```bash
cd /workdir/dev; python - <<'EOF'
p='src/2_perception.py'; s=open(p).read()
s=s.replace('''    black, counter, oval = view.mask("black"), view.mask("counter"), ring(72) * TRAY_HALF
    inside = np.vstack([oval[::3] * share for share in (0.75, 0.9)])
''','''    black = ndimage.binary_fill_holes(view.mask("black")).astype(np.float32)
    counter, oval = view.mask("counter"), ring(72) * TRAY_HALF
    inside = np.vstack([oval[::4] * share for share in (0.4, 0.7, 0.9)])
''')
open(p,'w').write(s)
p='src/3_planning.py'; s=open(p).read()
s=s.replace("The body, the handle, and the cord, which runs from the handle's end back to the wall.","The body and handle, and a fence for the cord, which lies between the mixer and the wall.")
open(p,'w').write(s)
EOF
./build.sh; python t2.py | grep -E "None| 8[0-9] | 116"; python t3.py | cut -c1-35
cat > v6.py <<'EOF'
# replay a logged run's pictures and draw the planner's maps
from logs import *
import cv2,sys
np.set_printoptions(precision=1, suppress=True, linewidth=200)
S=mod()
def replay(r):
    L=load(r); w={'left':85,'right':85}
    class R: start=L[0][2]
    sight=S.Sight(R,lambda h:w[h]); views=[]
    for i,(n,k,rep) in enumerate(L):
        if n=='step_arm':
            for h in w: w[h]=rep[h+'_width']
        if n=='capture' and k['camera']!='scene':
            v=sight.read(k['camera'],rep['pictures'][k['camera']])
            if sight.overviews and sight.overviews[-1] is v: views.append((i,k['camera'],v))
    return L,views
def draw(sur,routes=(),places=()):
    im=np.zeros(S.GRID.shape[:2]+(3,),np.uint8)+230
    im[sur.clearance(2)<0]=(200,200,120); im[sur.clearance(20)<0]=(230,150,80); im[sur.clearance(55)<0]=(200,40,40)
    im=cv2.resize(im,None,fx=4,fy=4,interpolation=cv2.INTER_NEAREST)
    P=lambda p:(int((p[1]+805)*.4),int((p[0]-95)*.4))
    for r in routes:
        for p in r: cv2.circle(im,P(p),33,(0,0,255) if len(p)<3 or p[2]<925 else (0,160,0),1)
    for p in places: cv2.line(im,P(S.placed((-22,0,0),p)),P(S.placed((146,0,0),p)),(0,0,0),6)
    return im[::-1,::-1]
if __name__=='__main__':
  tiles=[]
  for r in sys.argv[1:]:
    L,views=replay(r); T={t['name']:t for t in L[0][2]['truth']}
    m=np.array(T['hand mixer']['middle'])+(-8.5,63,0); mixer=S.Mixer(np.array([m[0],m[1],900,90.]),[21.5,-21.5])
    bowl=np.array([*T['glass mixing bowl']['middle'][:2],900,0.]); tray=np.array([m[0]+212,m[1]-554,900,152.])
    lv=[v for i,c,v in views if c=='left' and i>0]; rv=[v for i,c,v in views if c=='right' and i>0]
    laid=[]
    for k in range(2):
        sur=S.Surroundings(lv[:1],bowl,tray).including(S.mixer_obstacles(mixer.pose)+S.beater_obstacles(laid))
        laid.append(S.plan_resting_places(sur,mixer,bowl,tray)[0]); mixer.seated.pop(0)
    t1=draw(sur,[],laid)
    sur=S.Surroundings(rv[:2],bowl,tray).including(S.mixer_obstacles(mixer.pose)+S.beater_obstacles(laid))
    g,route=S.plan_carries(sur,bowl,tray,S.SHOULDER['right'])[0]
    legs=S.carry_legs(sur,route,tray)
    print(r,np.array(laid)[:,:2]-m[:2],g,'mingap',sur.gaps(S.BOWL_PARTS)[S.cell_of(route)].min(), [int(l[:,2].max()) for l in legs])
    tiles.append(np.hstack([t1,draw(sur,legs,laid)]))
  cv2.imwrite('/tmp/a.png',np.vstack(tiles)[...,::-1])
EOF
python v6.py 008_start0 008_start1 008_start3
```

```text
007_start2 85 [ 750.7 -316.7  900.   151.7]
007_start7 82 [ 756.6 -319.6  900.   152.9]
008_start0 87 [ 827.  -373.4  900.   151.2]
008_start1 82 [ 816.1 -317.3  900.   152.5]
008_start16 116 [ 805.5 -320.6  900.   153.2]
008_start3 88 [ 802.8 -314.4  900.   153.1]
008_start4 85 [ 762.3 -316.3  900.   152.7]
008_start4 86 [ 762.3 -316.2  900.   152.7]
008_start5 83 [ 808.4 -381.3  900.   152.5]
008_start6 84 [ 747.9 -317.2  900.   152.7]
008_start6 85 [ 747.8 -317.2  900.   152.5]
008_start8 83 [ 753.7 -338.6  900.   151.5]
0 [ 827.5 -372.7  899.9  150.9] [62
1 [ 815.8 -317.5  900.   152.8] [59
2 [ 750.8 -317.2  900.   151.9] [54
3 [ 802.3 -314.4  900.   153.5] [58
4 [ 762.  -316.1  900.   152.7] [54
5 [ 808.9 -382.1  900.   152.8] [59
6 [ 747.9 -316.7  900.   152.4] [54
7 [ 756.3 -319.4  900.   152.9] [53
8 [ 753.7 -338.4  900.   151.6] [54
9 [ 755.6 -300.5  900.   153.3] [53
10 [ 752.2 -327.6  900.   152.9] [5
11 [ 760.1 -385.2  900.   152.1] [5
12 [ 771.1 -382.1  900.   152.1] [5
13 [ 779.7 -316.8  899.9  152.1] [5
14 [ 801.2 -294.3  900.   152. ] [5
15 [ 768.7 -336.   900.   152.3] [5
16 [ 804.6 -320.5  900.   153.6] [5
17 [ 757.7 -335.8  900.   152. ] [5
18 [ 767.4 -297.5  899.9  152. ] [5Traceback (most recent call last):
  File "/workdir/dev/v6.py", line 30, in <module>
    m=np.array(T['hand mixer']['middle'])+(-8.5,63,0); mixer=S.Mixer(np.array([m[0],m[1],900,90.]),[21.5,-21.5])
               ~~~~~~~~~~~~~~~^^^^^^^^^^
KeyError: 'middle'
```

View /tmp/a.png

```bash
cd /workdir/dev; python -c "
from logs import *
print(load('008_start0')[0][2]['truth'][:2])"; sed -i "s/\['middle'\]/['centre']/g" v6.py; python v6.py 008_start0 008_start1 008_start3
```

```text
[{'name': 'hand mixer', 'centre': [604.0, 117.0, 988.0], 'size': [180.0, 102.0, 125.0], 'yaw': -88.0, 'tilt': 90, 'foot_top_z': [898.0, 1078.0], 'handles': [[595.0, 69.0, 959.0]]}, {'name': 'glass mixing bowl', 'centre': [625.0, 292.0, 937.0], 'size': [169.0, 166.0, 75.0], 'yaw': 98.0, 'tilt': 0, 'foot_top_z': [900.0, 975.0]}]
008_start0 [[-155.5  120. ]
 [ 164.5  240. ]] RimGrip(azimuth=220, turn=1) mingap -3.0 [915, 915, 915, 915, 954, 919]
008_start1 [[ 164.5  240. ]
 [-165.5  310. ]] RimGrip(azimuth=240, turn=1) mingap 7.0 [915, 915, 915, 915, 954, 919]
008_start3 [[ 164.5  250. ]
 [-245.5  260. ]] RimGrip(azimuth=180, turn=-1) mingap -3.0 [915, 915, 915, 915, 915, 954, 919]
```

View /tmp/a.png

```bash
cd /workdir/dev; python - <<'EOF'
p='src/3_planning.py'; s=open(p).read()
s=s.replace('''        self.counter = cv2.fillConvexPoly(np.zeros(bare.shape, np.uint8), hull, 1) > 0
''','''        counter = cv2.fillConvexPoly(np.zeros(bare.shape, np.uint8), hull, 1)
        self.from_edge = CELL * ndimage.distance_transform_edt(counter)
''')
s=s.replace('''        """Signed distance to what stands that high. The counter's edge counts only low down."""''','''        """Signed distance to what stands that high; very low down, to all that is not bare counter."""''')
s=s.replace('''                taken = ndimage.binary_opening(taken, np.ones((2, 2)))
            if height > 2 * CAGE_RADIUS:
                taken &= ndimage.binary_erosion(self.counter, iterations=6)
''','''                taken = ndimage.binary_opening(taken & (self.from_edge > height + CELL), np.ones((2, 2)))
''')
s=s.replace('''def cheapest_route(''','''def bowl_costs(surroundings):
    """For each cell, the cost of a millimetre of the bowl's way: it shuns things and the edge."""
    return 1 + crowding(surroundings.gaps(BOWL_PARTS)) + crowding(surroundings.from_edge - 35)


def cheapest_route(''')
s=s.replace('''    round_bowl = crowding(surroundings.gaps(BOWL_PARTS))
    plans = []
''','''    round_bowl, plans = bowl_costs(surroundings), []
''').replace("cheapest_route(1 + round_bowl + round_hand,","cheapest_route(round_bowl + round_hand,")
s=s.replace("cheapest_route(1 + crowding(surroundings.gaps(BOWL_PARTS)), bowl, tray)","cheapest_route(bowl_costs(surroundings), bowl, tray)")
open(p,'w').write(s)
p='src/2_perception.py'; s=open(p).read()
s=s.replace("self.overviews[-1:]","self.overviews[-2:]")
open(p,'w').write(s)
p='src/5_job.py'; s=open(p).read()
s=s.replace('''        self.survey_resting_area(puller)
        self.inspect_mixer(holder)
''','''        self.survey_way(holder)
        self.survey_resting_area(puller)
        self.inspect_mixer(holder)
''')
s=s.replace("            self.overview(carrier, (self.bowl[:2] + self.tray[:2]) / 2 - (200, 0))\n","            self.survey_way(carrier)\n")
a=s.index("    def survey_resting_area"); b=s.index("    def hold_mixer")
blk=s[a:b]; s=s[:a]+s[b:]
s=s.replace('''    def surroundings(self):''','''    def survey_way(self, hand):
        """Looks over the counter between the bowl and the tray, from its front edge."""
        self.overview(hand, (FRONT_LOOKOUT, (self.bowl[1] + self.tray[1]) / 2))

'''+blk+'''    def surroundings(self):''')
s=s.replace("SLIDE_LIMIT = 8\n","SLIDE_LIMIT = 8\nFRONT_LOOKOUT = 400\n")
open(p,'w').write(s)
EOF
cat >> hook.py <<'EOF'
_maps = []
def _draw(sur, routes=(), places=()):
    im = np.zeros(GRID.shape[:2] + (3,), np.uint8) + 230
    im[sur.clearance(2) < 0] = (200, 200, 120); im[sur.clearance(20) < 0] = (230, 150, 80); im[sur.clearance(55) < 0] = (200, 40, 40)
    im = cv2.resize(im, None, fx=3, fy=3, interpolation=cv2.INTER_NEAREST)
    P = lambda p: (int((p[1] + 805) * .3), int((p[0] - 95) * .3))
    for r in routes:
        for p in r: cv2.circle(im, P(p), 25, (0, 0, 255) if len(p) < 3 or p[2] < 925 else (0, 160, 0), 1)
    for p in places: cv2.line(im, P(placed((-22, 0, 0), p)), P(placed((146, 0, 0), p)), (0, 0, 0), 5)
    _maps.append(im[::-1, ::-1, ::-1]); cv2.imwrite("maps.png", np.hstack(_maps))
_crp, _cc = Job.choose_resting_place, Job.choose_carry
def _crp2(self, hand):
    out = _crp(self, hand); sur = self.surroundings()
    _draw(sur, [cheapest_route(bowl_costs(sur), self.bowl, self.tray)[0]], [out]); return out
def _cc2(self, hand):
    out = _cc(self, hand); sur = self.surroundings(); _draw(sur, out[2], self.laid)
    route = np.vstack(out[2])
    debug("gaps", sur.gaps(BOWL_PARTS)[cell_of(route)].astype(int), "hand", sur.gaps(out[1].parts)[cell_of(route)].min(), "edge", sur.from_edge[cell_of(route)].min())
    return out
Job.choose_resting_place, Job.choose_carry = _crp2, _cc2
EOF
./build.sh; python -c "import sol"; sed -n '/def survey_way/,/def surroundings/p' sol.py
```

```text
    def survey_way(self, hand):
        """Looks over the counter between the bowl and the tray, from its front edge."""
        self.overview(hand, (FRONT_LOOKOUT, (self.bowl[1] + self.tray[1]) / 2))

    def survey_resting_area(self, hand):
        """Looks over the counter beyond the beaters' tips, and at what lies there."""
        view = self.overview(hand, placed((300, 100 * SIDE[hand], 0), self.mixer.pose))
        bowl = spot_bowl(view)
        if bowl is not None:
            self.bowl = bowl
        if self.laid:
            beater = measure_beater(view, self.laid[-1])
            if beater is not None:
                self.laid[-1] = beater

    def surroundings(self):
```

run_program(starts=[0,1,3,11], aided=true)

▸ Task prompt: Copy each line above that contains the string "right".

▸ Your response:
    L=load(r); w={'left':85,'right':85}
    lv=[v for i,c,v in views if c=='left' and i>0]; rv=[v for i,c,v in views if c=='right' and i>0]
    g,route=S.plan_carries(sur,bowl,tray,S.SHOULDER['right'])[0]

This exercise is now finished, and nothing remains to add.